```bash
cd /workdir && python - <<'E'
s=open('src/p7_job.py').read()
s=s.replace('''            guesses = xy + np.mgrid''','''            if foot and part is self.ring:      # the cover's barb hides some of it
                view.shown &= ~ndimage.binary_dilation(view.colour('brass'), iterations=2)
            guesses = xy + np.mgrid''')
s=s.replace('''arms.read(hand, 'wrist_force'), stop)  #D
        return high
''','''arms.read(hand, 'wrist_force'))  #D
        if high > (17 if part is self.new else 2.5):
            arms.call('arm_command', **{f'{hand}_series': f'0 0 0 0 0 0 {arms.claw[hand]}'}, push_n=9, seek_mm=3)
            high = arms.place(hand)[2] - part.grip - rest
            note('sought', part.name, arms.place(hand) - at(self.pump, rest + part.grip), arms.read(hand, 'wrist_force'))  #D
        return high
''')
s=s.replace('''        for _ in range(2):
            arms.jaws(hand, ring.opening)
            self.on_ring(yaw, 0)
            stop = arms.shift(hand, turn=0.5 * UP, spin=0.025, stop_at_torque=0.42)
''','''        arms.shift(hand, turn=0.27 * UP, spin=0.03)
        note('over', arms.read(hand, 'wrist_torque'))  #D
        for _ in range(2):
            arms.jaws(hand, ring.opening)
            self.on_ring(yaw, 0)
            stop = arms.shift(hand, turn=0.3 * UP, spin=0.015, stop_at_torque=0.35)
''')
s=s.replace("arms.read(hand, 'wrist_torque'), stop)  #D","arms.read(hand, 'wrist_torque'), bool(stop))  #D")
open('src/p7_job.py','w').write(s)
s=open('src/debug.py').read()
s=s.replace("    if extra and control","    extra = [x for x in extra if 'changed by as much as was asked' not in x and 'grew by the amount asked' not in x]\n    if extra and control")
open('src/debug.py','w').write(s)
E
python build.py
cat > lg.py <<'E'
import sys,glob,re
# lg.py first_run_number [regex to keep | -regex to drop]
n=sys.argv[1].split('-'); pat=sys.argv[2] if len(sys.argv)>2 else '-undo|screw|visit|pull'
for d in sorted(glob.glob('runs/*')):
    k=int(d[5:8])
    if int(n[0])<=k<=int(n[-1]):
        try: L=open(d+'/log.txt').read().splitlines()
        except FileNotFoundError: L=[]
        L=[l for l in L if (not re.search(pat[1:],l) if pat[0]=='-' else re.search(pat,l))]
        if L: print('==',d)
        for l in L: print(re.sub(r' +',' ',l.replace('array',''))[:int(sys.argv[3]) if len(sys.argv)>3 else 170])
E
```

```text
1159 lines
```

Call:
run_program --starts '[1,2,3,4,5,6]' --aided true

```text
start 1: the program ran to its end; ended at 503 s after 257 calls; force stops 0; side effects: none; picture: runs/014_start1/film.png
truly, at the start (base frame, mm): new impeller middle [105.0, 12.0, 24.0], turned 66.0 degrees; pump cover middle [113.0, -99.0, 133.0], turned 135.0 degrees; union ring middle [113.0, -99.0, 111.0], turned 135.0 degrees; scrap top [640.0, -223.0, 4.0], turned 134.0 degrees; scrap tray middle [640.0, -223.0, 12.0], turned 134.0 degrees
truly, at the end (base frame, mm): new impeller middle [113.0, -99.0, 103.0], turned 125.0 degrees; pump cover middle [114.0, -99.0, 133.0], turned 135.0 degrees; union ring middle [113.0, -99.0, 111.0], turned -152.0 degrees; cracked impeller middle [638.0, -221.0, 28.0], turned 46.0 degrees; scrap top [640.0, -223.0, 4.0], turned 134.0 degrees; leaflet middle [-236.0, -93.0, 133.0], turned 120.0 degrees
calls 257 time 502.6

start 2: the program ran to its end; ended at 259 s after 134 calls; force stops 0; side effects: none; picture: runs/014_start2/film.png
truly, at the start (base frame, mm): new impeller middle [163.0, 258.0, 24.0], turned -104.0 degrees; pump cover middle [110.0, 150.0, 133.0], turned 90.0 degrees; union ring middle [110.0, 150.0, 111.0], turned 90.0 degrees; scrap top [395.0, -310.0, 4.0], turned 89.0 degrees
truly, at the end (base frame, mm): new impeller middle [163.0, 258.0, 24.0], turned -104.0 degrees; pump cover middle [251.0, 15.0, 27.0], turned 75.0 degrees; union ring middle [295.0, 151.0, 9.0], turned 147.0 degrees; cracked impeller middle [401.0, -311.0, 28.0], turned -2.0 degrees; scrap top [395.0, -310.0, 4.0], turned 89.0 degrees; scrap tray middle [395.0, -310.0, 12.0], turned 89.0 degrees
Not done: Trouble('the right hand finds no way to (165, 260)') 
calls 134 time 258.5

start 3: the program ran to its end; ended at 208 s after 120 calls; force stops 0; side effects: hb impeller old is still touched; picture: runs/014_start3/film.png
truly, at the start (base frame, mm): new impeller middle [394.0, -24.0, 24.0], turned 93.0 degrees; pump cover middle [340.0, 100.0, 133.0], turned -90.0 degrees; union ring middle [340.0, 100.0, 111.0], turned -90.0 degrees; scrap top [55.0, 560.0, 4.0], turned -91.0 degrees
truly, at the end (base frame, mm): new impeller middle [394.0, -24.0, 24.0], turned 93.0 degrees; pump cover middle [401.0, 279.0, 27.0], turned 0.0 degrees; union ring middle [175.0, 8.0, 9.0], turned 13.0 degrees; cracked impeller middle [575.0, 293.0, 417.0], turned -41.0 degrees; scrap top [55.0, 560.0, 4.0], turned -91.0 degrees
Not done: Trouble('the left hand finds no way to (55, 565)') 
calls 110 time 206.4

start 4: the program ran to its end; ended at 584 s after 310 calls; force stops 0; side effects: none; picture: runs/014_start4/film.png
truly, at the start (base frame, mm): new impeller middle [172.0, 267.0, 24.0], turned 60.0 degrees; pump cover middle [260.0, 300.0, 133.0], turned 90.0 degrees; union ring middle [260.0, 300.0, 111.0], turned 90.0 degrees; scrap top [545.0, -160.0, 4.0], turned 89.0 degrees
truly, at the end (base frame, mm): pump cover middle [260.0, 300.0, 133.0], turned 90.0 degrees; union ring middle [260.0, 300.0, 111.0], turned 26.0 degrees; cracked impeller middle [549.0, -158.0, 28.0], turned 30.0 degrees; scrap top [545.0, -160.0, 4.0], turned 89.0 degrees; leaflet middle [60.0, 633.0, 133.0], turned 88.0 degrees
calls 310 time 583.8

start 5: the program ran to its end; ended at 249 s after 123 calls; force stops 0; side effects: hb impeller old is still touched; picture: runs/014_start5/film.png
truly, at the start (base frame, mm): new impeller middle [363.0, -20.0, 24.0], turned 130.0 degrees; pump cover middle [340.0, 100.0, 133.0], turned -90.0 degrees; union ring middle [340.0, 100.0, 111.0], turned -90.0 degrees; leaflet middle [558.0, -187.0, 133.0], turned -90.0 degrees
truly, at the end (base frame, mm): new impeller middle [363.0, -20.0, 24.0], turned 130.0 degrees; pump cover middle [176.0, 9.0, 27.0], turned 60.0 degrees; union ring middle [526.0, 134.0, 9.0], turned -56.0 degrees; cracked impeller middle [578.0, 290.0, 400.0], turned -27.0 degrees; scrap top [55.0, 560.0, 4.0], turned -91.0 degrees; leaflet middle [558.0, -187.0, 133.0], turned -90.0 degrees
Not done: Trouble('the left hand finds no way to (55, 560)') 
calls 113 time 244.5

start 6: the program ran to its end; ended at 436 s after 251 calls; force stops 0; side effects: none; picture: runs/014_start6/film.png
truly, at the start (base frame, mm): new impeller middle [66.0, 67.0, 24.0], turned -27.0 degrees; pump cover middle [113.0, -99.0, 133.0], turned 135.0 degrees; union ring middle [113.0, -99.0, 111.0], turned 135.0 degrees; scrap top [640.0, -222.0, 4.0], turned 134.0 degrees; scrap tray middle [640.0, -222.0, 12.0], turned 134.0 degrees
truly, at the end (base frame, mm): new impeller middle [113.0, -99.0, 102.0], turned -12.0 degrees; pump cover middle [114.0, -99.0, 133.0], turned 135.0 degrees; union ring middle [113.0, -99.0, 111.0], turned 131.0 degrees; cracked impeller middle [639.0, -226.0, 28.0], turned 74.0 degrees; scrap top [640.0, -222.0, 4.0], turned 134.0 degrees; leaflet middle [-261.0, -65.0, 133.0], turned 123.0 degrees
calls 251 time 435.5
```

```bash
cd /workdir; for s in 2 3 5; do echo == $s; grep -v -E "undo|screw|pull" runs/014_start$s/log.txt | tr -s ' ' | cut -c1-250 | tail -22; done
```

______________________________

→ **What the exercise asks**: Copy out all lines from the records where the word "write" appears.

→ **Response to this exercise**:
open('src/p7_job.py','w').write(s)
open('src/debug.py','w').write(s)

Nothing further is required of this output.